Right now wash your hands that hold this moment of forgiveness and love.
Let the water recive your contrition (this is important; the water does take the judgements or ‘sins’), your penance and be your absolution.
Let the water drop like rain, like tears from your hands onto the rock.
Light a candle to disperse the shadows.
Sit with this candle beside you as a sign of your illumination.
When the ritual completed, pour the water and all that it now contains onto the Earth as a blessing.
And let that love affair reside in the bones of the Great Mother.
Why no more than 5 minutes?
This is a lifelong act and 5 minutes will prevent the mind analysing and judging;
- 5 minutes will maintain simplicity;
- 5 minutes will ensure intensity;
- 5 minutes will prevent apathy.
- We can all find 5 minutes
- 5 minutes in heaven is an eternity in heaven
- In 5 minutes 1285 babies are dreamt into birth
- 565 are born into poverty
- 542 people die in 5 minutes
- 80 of those people die from hunger
- in 5 minutes 1 species is a third of the way to extinction
- 3 stars are born
- 25 earthquakes happen
- 750 acres of rainforest are destroyed
- 15 hundred million cells die in our bodies every 5 minutes
- 9 people kill themselves every 5 minutes.
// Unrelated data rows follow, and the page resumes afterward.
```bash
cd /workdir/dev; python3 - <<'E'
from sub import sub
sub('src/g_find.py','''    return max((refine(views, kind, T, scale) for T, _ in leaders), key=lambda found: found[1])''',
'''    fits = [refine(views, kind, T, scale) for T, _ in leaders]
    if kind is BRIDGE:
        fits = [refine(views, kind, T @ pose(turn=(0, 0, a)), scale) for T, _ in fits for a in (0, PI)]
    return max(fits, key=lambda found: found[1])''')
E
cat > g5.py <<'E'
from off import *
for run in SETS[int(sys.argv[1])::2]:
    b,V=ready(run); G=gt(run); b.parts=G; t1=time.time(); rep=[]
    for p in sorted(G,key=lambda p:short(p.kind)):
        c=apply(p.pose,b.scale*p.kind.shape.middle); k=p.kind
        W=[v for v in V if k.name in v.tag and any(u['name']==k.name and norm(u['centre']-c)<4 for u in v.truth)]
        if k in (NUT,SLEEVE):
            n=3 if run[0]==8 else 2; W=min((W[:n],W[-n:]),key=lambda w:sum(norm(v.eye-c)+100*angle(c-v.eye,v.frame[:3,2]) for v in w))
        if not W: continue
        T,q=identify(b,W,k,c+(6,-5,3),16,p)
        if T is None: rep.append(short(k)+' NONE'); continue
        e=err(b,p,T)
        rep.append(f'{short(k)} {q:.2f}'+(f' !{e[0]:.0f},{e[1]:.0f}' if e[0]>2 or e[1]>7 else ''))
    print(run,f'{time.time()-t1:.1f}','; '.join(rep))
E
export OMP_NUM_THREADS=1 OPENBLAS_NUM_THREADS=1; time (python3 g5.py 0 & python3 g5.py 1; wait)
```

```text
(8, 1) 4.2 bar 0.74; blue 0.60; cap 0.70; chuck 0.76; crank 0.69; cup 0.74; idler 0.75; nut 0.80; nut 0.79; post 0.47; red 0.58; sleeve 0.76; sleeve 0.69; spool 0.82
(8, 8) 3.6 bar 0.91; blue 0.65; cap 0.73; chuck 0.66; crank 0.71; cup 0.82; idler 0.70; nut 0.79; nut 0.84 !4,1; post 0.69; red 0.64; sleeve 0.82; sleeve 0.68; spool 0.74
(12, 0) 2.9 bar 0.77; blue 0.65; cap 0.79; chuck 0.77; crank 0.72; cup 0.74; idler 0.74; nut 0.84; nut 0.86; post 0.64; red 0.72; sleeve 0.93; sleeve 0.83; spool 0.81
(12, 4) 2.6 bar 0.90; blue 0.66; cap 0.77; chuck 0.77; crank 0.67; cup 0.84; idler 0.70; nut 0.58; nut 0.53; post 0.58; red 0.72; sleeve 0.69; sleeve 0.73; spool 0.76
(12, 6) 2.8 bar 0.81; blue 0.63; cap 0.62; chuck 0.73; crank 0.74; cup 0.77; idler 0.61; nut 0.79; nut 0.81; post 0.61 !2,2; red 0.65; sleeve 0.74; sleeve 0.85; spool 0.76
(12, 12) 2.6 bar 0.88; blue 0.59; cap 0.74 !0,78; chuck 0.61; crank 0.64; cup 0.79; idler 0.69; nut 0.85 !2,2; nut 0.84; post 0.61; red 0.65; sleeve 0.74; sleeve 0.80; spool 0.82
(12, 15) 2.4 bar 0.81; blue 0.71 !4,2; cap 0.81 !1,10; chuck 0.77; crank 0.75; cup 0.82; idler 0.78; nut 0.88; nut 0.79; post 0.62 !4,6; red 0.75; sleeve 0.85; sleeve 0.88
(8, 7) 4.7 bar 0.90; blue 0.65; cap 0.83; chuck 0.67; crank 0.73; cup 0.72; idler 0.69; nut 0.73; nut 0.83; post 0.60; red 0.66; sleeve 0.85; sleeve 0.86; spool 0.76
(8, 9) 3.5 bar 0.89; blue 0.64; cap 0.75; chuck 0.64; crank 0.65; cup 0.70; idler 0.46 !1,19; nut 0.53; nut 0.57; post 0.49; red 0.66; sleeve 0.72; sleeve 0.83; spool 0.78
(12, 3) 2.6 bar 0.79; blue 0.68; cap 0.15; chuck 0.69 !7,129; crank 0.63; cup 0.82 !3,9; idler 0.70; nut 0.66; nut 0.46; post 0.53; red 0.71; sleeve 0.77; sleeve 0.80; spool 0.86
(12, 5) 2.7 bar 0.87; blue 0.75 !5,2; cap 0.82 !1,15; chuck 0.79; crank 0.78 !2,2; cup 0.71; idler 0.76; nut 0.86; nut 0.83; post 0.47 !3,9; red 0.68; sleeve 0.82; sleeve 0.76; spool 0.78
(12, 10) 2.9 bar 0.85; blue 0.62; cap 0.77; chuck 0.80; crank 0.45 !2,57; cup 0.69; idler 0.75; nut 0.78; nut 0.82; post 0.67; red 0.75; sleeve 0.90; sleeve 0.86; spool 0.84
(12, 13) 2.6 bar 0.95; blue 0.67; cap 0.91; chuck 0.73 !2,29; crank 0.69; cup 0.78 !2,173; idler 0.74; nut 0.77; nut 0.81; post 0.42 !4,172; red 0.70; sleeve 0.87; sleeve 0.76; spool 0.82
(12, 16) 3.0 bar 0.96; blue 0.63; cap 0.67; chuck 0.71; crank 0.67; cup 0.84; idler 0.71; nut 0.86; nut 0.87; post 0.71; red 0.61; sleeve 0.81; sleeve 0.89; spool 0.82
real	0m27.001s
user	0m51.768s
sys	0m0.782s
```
Imagine stopping the world for 5 minutes?
And in that 5 minutes everyone dreamed!
6800,000,000 dreams would begin – at least, now that would be a miracle and miracles change everything.
Allow this physical act of ritual to overflow into an act of connection; hug those with you, email or better still phone/visit a friend.
Make this a daily practice,
Make it the starting point of every meeting, gathering and/or group,
Make it a daily part of family life,
Share it and offer it to others to do.
Make it a beginning, ending or focus of every gathering you have; let it be a part of life, like breathing, like praying and be the rain that falls into the heart of the world and create those ripples!
As much as this may make you feel sad, this is an act of love and therefore joy. It is joy and intimacy that bring healing (we know that the physical body heals faster; white blood cell counts increase, when touched and/or when the person laughs). If we are ‘sending’ the healing of forgiveness, send it with joy. So maybe the physical act of rippling is to laugh!
This is not a flagellation ir a punishment; not a judgment,it is a true act of penance, which comes from true contrition, which is a true act of absolution.
Because this moment is a true act of love and prayer to heal the separations, divisions, fractures, alienations and despairs of this Earth and all Her children. And maybe we will all listen.
The Ancestors are asking us to STOP so we can become the song that will start the Descendants.
If we STOP, the Earth can START and then we can all BEGIN
The Lover comes for us no matter how much we judge ourselves.